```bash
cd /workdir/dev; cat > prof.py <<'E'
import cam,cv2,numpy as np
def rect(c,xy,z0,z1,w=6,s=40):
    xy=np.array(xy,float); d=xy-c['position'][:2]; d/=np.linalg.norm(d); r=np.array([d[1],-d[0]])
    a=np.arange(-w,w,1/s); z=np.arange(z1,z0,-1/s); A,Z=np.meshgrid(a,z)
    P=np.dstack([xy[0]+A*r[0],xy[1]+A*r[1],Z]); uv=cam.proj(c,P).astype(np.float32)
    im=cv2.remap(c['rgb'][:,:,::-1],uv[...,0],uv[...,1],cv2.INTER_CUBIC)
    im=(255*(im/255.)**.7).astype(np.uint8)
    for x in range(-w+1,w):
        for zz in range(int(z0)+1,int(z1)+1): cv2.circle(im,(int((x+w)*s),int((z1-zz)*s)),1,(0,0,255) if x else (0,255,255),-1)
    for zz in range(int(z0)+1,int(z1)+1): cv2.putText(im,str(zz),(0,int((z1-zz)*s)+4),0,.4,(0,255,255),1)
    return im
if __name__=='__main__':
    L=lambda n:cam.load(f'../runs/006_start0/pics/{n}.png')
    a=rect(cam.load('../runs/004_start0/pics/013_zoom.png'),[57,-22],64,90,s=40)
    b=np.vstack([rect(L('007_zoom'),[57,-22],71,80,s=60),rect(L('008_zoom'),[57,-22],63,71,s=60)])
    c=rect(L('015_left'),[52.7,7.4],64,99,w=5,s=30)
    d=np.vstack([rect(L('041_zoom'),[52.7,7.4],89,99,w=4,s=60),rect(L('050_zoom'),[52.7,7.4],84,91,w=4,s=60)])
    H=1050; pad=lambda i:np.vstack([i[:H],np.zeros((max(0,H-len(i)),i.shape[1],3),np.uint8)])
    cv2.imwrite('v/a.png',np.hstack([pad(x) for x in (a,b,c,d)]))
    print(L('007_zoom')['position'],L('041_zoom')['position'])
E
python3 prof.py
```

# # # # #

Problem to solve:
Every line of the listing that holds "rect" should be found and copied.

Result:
def rect(c,xy,z0,z1,w=6,s=40):
    a=rect(cam.load('../runs/004_start0/pics/013_zoom.png'),[57,-22],64,90,s=40)
    b=np.vstack([rect(L('007_zoom'),[57,-22],71,80,s=60),rect(L('008_zoom'),[57,-22],63,71,s=60)])
    c=rect(L('015_left'),[52.7,7.4],64,99,w=5,s=30)
    d=np.vstack([rect(L('041_zoom'),[52.7,7.4],89,99,w=4,s=60),rect(L('050_zoom'),[52.7,7.4],84,91,w=4,s=60)])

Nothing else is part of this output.